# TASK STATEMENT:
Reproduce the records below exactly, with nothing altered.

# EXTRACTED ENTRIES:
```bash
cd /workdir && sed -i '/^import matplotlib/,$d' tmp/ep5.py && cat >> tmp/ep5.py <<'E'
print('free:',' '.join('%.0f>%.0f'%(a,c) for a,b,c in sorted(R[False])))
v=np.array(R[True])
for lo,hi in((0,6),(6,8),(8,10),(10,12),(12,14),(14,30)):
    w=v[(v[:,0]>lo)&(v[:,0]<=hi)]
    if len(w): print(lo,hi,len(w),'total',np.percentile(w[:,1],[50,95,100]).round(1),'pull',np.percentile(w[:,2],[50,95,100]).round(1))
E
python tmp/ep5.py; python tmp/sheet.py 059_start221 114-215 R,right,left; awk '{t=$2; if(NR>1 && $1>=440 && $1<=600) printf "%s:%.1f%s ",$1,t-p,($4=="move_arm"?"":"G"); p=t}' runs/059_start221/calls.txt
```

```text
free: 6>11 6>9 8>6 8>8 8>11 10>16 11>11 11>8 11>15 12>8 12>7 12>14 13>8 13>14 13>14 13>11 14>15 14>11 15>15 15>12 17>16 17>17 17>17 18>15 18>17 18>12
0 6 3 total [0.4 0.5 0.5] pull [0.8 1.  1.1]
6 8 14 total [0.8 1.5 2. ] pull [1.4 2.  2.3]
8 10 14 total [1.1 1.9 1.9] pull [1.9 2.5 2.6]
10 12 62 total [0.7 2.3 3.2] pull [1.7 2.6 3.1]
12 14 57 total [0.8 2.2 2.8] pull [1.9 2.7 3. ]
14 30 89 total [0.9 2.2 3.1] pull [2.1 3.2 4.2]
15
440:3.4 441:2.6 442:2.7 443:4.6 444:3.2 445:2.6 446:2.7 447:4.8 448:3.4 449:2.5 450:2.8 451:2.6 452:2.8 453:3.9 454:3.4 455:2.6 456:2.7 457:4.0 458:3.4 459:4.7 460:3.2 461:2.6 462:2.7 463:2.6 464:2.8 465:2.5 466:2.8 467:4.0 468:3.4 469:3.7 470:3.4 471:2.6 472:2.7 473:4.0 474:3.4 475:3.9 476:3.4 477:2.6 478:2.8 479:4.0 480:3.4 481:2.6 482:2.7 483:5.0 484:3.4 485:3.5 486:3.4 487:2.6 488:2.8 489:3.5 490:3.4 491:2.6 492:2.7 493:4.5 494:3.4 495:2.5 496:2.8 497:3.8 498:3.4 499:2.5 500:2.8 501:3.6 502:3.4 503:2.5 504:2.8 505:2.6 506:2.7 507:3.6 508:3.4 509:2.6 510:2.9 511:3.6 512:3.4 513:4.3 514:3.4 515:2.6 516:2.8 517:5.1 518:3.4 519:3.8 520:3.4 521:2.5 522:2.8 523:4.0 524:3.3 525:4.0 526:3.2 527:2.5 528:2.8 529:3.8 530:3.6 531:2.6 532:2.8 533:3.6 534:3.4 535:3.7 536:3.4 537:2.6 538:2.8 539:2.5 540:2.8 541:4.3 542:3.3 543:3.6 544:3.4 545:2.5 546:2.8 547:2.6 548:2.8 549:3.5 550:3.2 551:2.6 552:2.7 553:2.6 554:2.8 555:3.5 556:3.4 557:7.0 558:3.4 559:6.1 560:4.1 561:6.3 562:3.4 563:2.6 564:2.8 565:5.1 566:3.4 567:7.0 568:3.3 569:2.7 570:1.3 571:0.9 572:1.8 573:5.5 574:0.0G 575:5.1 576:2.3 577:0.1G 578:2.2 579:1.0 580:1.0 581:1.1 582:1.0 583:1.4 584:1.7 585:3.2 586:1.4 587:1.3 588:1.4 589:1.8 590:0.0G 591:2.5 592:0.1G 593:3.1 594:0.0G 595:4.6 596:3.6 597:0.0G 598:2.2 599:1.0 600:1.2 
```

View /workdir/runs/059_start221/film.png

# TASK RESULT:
```bash
cd /workdir && sed -i '/^import matplotlib/,$d' tmp/ep5.py && cat >> tmp/ep5.py <<'E'
print('free:',' '.join('%.0f>%.0f'%(a,c) for a,b,c in sorted(R[False])))
v=np.array(R[True])
for lo,hi in((0,6),(6,8),(8,10),(10,12),(12,14),(14,30)):
    w=v[(v[:,0]>lo)&(v[:,0]<=hi)]
    if len(w): print(lo,hi,len(w),'total',np.percentile(w[:,1],[50,95,100]).round(1),'pull',np.percentile(w[:,2],[50,95,100]).round(1))
E
python tmp/ep5.py; python tmp/sheet.py 059_start221 114-215 R,right,left; awk '{t=$2; if(NR>1 && $1>=440 && $1<=600) printf "%s:%.1f%s ",$1,t-p,($4=="move_arm"?"":"G"); p=t}' runs/059_start221/calls.txt
```

```text
free: 6>11 6>9 8>6 8>8 8>11 10>16 11>11 11>8 11>15 12>8 12>7 12>14 13>8 13>14 13>14 13>11 14>15 14>11 15>15 15>12 17>16 17>17 17>17 18>15 18>17 18>12
0 6 3 total [0.4 0.5 0.5] pull [0.8 1.  1.1]
6 8 14 total [0.8 1.5 2. ] pull [1.4 2.  2.3]
8 10 14 total [1.1 1.9 1.9] pull [1.9 2.5 2.6]
10 12 62 total [0.7 2.3 3.2] pull [1.7 2.6 3.1]
12 14 57 total [0.8 2.2 2.8] pull [1.9 2.7 3. ]
14 30 89 total [0.9 2.2 3.1] pull [2.1 3.2 4.2]
15
440:3.4 441:2.6 442:2.7 443:4.6 444:3.2 445:2.6 446:2.7 447:4.8 448:3.4 449:2.5 450:2.8 451:2.6 452:2.8 453:3.9 454:3.4 455:2.6 456:2.7 457:4.0 458:3.4 459:4.7 460:3.2 461:2.6 462:2.7 463:2.6 464:2.8 465:2.5 466:2.8 467:4.0 468:3.4 469:3.7 470:3.4 471:2.6 472:2.7 473:4.0 474:3.4 475:3.9 476:3.4 477:2.6 478:2.8 479:4.0 480:3.4 481:2.6 482:2.7 483:5.0 484:3.4 485:3.5 486:3.4 487:2.6 488:2.8 489:3.5 490:3.4 491:2.6 492:2.7 493:4.5 494:3.4 495:2.5 496:2.8 497:3.8 498:3.4 499:2.5 500:2.8 501:3.6 502:3.4 503:2.5 504:2.8 505:2.6 506:2.7 507:3.6 508:3.4 509:2.6 510:2.9 511:3.6 512:3.4 513:4.3 514:3.4 515:2.6 516:2.8 517:5.1 518:3.4 519:3.8 520:3.4 521:2.5 522:2.8 523:4.0 524:3.3 525:4.0 526:3.2 527:2.5 528:2.8 529:3.8 530:3.6 531:2.6 532:2.8 533:3.6 534:3.4 535:3.7 536:3.4 537:2.6 538:2.8 539:2.5 540:2.8 541:4.3 542:3.3 543:3.6 544:3.4 545:2.5 546:2.8 547:2.6 548:2.8 549:3.5 550:3.2 551:2.6 552:2.7 553:2.6 554:2.8 555:3.5 556:3.4 557:7.0 558:3.4 559:6.1 560:4.1 561:6.3 562:3.4 563:2.6 564:2.8 565:5.1 566:3.4 567:7.0 568:3.3 569:2.7 570:1.3 571:0.9 572:1.8 573:5.5 574:0.0G 575:5.1 576:2.3 577:0.1G 578:2.2 579:1.0 580:1.0 581:1.1 582:1.0 583:1.4 584:1.7 585:3.2 586:1.4 587:1.3 588:1.4 589:1.8 590:0.0G 591:2.5 592:0.1G 593:3.1 594:0.0G 595:4.6 596:3.6 597:0.0G 598:2.2 599:1.0 600:1.2 
```

View /workdir/runs/059_start221/film.png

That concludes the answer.